"Fliegender Gerichtsstand" Kann die freie Gerichtswahl eingeschränkt werden?
Kann die freie Gerichtsstandswahl bei Vergehen im Internet eingeschränkt werden? Ja - das hat das Landgericht Aurich nun entschieden. Wird das Gericht ohne irgendwelche Anhaltspunkte ausgewählt, liegt eindeutig Rechtsmissbrauch vor.
Durch die Rechtsfigur des "fliegenden Gerichtsstandes" kann bei unerlaubten Handlungen im Internet das Gericht nahezu frei gewählt werden. Dies ergibt sich daraus, dass Streitigkeiten bei dem Gericht anhängig gemacht werden können, in dessen Bezirk die beanstandete Handlung begangen worden oder ihr Erfolg eingetreten ist. Bei rechtswidrigem Verhalten auf Webseiten, die bundesweit abrufbar sind, bietet dies theoretisch einen bundesweiten Gerichtsstand. Damit besteht also die Möglichkeit, sich den passenden Gerichtsstand auszusuchen. Doch kann diese freie Gerichtsstandswahl eingeschränkt werden?

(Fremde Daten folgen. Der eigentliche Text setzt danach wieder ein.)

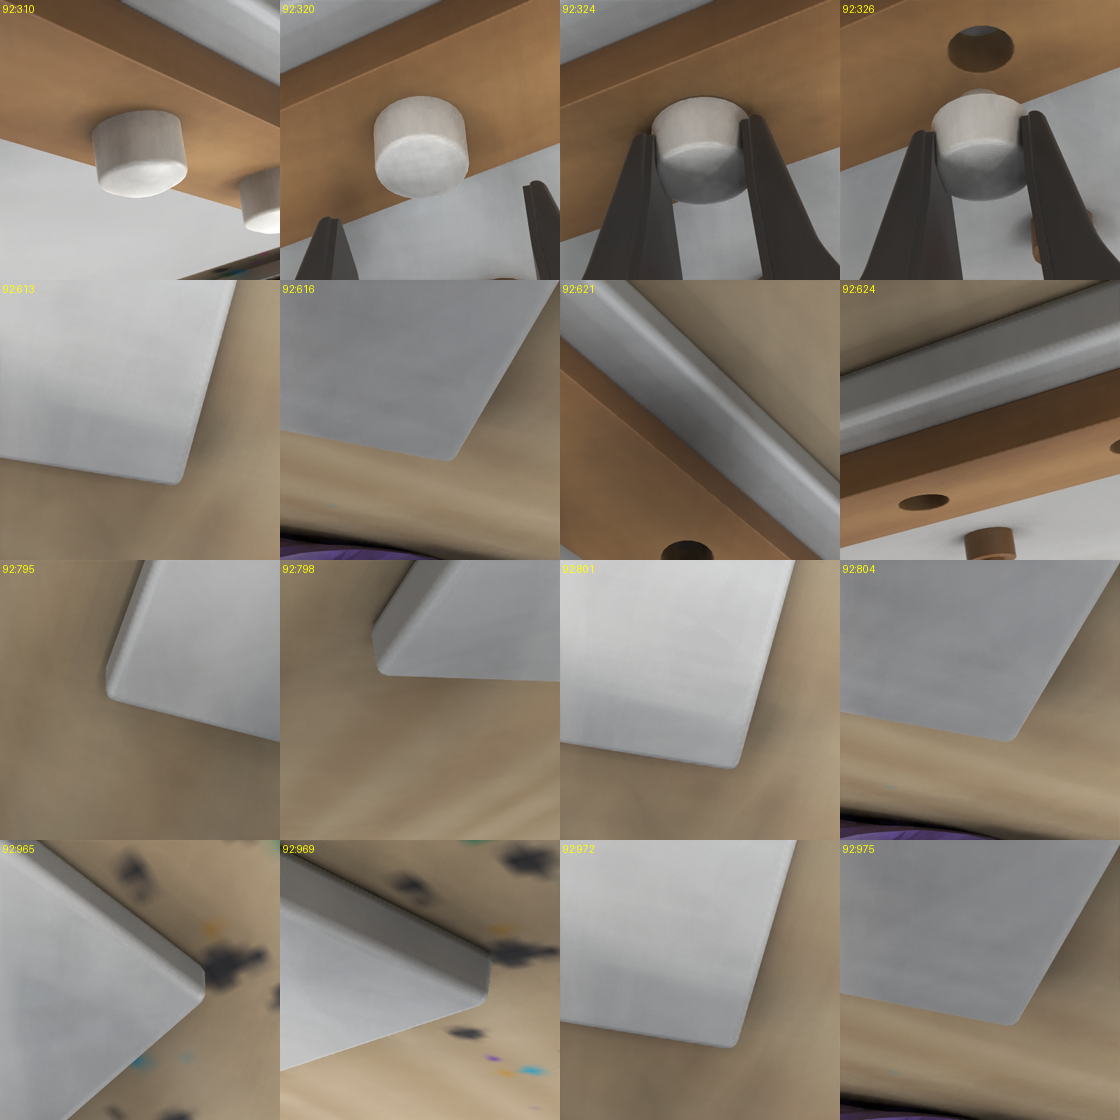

Dies hatte nun das Landgericht Aurich (Beschluss vom 22.01.2013 - 6 O 38/13 (5)) zu entscheiden. Die Antragstellerin hatte die Antragsgegnerin wegen vermeintlicher Wettbewerbsverstöße auf deren Verkaufsplattform im Internet im Wege des einstweiligen Verfügungsverfahrens vor dem LG Aurich in Anspruch genommen. Die Zuständigkeit des LG Aurich begründete die Antragstellerin mit dem bundesweit abrufbaren Internetauftritt der Antragsgegnerin.
Wahl ohne Anhaltspunkte ist rechtsmissbräuchlich
Das Gericht wies den Antrag jedoch als unzulässig zurück, da das LG Aurich nicht zuständig sei. Zwar sei dem Gericht die Rechtsfigur "fliegender Gerichtsstand" bekannt und auch die Tatsache, dass dem Kläger eine Wahl des Gerichts unter mehreren zuständigen Gerichten zustehe. Die Wahlfreiheit stehe aber unter dem Vorbehalt der unzulässigen Rechtsausübung. Ein Fall des Rechtsmissbrauchs sei hier offenkundig gegeben. Zum LG Aurich bestünden keinerlei Beziehungen. Keine der Parteien sei dort ansässig. Zudem sei das Landgericht Aurich auch verkehrsmäßig nur schwer zu erreichen, da es über keinen Bahnhof zur Personenbeförderung verfüge. Die Wahl des Gerichtsstands Aurich sei also aus keinem anderen Gesichtspunkt als dem der Schadenszufügung und der arglistigen Erschwerung der Rechtsverteidigung zu erklären.
Unser Tipp:
Bei einer Inanspruchnahme wegen rechtswidrigen Verhaltens im Internet kann sich der Kläger ein für ihn günstiges Gericht aussuchen, soweit die beanstandete Internetseite in dessen Bezirk bestimmungsgemäß abrufbar ist. Es ist nicht rechtsmissbräuchlich, wenn bei der Auswahl auch die am gewählten Gericht vorherrschende Rechtsprechung eine Rolle spielt. Erst wenn ein Gericht nur aus Schikane ohne irgendwelche Anhaltspunkte gewählt wird, kann die Wahl rechtsmissbräuchlich sein.